And add the selection bias of including everyone that has an account? I'd rather not. Not everyone can do it, interest is irrelevant. If the overall population is dropping episode by episode, it makes sense that the decline affects Raids too. I already gave an example earlier why including everyone is biased and causes false results:

Imagine if in a few episodes only 1000 people remain active on gw2efficiency, out of those, 10 (one raid squad) is raiding. 10 players out of the 180k gw2efficiency accounts is obviously nothing, but 10 players out of the 1000 that are still active is a much higher number.

Let's get a more clear example. In your version you want to include everyone that bought Heart of Thorns when comparing Bastion of the Penitent numbers even though the Episode numbers after the release of Heart of Thorns show a very clear decline in player participation in the entire game.

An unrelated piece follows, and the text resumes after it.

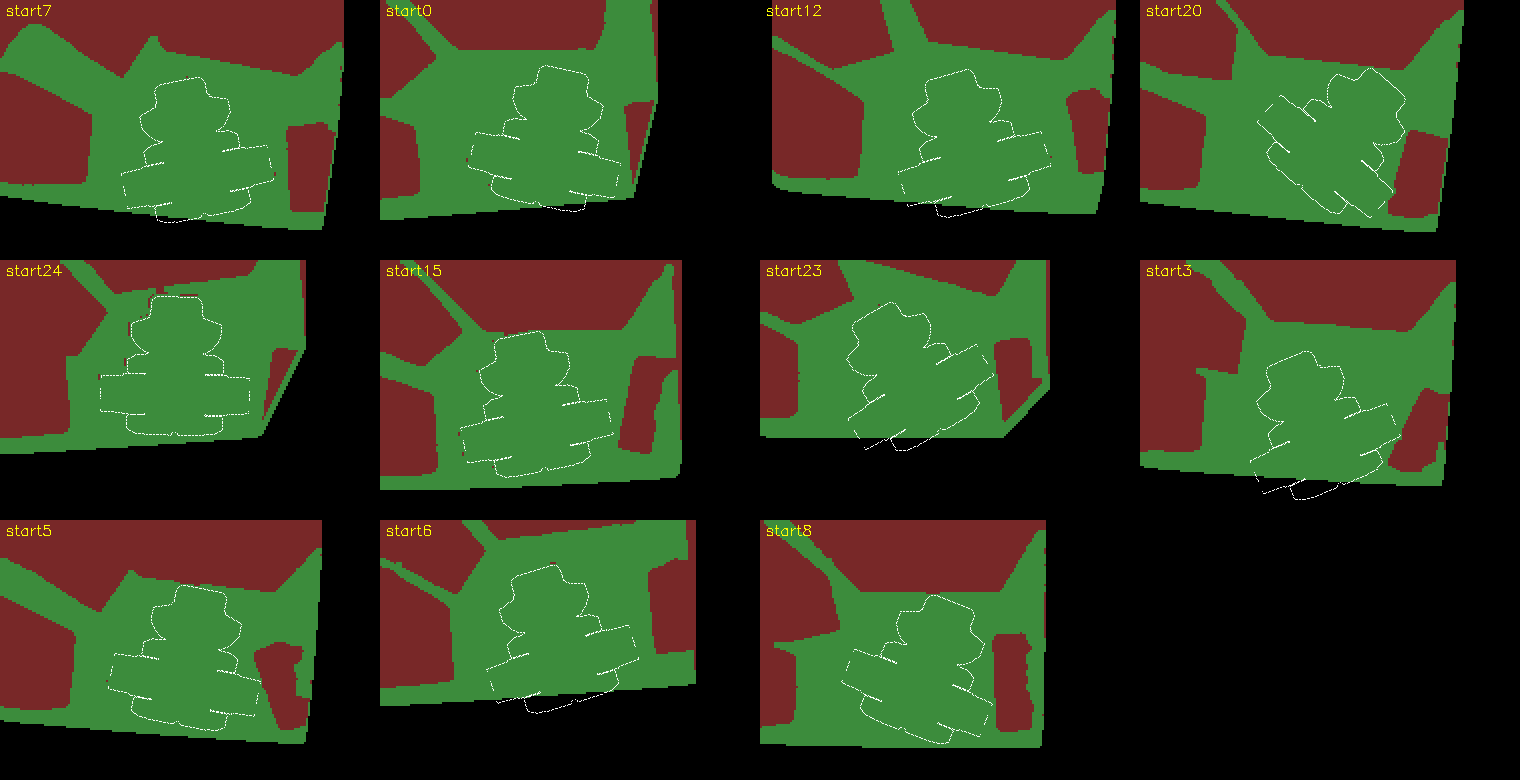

Finished Heart of Thorns: 67.218%Out of the Shadows: 61.114%Rising Flames: 58.455%A Crack in the Ice: 56.374%Head of the Snake: 51.445%

Bastion of the Penitent was released with The Head of the Snake and yet you want to compare it with everyone that has bought Heart of Thorns for some obscure reason, even though there was a massive drop in player participation.

Including everyone who owns HoT isn't selection bias - it's the opposite, since it ensures your sample includes everyone who is capable of entering the raid. Anything you do to narrow that down to people you consider more likely to raid is introducing selection bias.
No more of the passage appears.